New Insights

“The old order changeth, yielding place to new,

And God fulfils Himself in many ways,

Lest one good custom should corrupt the world.

Comfort thyself: what comfort is in me?

I have lived my life, and that which I have done

May He within Himself make pure!” (Alfred, Lord Tennyson)

An unusually warm April breeze carries the echoes of pulleys, pistons, and bytes across the Elk Mountains as the mists of Brigadoon lift to reveal the wonders of Gothic.

RMBL is changing how scientists come to know ecosystems around the world by integrating engineering and computational sciences into traditional terrestrial field science. From traverse boards (pictured on e-newsletter) that helped 16th century mariners navigate the oceans to Alvin, the deep-sea submersible submarine operated by Woods Hole Oceanographic Institute, engineering and computational sciences have always been critical to discovery of the world’s oceans. However, armed with only a pen and notebook, a crafty field biologist can still conduct research worthy of the top science journals.

But the winds of change are blowing in. From using water isotopes in annual growth rings to reconstruct water budgets of trees back hundreds of years, to using spectrometers to infer genetics from patterns of absorption and reflection of light from trees, engineering is not only expanding what we can see, but also making it possible to cost effectively deploy more sensors.
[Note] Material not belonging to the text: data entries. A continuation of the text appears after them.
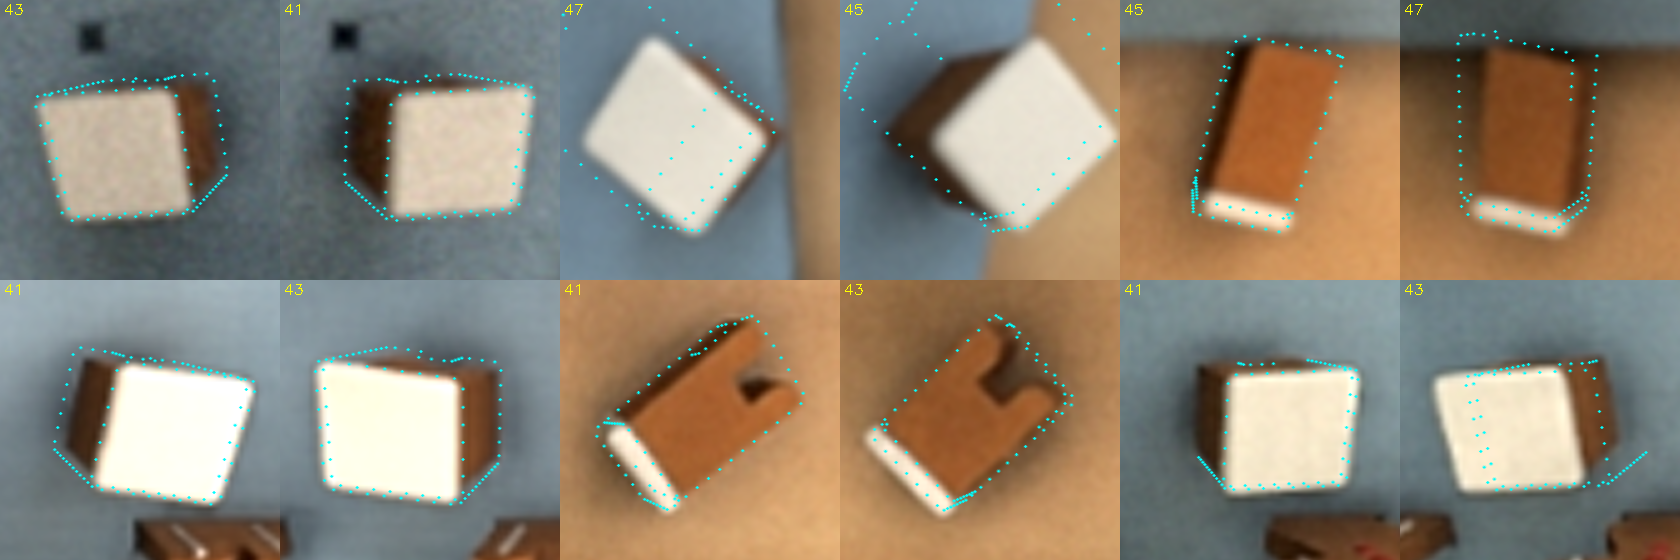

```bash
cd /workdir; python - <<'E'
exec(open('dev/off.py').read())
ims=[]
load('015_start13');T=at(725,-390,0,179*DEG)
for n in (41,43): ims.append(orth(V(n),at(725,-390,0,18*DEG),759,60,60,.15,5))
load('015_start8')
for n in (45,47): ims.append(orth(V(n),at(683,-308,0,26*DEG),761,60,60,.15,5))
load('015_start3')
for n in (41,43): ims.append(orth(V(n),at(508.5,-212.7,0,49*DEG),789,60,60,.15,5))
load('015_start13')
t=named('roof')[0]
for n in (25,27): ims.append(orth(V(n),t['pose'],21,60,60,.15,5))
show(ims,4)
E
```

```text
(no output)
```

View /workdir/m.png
And with increased ability to deploy sensors on drones, planes, and satellites, we can efficiently make measurements across entire landscapes. With a dash of field biology and machine learning, we get a change not just in the quantity of data that can be collected, but a transformation in what can be done.

The complexity of environmental systems, the large number of interacting species and nutrient flows, poses challenges to generating universal insights. It’s one thing for a physicist to plot the paths of quarks and another for a myrmecologist to track ants. The park in your neighborhood is nothing like the park on the other side of the city.  What can one tell you about the other? And not only are there lots of parts, but the spatial scales range from bacteria for whom a teaspoon of soil is an entire universe and a day a lifetime, to elephants wandering continents for decades.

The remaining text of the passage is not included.